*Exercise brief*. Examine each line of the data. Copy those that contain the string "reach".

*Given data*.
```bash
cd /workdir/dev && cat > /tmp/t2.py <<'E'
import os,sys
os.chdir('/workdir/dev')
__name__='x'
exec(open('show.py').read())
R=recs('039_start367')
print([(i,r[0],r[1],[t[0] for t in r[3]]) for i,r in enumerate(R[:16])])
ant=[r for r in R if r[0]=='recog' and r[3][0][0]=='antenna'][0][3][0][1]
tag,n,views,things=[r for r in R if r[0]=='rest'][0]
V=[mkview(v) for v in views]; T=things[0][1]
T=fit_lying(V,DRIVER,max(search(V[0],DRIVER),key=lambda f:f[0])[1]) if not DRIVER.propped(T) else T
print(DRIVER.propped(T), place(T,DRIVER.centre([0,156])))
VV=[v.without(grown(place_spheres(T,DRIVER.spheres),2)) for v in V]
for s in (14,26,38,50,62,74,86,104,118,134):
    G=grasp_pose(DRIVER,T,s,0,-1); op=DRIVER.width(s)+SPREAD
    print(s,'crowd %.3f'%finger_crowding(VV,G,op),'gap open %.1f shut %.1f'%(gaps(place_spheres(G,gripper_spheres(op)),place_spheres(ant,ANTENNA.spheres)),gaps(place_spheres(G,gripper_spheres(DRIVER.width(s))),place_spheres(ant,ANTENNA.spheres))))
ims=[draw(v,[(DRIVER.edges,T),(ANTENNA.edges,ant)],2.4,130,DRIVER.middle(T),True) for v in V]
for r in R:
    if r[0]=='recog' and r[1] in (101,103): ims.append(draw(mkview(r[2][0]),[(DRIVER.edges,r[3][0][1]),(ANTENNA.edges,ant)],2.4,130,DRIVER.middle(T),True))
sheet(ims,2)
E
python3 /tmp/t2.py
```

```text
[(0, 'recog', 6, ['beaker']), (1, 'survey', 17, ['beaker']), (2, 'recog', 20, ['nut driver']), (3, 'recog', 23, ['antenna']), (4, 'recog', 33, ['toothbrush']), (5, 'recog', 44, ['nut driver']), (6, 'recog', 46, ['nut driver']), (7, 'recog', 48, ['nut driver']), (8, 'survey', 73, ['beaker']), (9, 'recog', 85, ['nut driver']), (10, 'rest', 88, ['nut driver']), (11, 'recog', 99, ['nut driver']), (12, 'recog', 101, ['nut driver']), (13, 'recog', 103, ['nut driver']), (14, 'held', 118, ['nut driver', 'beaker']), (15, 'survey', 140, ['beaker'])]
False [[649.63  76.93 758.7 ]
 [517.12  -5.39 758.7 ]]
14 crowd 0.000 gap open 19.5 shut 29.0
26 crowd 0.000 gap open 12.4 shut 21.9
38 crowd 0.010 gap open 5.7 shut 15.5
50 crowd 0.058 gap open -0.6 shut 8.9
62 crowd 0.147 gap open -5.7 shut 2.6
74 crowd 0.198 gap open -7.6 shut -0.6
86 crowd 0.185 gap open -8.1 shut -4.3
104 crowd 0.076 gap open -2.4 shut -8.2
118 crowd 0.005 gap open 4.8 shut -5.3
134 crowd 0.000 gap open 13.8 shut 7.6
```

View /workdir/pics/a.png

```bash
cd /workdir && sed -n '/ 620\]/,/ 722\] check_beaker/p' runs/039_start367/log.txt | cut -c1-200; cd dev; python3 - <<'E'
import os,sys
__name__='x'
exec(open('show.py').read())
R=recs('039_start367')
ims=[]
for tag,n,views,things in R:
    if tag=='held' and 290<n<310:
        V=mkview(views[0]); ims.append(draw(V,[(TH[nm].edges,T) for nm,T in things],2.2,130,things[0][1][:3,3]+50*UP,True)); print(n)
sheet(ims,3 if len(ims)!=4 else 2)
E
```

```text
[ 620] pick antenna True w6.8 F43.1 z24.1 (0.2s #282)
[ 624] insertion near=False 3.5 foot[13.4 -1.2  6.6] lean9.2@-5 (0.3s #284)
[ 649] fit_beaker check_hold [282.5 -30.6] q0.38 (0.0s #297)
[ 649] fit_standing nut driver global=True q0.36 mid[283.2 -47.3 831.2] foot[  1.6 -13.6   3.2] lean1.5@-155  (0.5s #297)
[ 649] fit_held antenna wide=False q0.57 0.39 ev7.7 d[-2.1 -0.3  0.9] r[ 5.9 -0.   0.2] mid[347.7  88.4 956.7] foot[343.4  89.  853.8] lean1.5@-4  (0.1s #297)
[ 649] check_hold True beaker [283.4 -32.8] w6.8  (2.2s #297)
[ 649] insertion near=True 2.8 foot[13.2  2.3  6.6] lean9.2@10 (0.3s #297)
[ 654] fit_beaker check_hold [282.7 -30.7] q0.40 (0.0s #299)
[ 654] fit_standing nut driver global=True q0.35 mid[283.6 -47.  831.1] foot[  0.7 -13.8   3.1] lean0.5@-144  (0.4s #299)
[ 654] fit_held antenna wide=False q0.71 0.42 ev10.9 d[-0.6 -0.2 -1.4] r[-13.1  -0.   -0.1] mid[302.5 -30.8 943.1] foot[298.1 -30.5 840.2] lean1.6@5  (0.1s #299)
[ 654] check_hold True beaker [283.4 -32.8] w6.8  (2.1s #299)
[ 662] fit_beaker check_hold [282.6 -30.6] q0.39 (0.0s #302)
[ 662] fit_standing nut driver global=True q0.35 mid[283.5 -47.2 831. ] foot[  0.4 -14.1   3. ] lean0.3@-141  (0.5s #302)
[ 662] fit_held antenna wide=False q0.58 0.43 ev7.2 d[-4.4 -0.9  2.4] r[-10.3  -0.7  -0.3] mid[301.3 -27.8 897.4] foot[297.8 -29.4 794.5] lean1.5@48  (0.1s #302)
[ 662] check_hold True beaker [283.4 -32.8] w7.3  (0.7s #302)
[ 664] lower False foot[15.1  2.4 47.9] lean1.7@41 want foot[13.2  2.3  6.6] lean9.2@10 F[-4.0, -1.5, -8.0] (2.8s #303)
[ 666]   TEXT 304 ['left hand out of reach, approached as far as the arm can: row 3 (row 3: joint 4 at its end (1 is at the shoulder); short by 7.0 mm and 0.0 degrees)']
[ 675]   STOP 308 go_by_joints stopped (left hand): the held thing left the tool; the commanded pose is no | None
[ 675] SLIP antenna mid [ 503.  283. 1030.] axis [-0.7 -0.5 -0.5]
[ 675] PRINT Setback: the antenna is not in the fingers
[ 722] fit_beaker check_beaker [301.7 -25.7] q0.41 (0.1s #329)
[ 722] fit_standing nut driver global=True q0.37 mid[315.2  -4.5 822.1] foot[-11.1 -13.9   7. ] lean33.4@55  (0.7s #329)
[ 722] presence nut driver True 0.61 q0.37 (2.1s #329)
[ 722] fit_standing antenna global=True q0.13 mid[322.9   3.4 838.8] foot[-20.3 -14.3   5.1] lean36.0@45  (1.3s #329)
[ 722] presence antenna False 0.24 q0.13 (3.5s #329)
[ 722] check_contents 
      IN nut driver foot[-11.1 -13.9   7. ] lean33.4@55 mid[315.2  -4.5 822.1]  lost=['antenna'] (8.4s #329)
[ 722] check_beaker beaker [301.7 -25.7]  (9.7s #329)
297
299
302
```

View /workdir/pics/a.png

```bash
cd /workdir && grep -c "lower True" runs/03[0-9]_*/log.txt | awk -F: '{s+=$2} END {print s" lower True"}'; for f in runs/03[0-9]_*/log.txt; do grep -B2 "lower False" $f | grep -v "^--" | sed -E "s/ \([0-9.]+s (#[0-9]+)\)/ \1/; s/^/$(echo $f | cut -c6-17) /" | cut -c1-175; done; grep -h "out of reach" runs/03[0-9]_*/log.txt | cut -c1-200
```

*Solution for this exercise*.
[ 666]   TEXT 304 ['left hand out of reach, approached as far as the arm can: row 3 (row 3: joint 4 at its end (1 is at the shoulder); short by 7.0 mm and 0.0 degrees)']
cd /workdir && grep -c "lower True" runs/03[0-9]_*/log.txt | awk -F: '{s+=$2} END {print s" lower True"}'; for f in runs/03[0-9]_*/log.txt; do grep -B2 "lower False" $f | grep -v "^--" | sed -E "s/ \([0-9.]+s (#[0-9]+)\)/ \1/; s/^/$(echo $f | cut -c6-17) /" | cut -c1-175; done; grep -h "out of reach" runs/03[0-9]_*/log.txt | cut -c1-200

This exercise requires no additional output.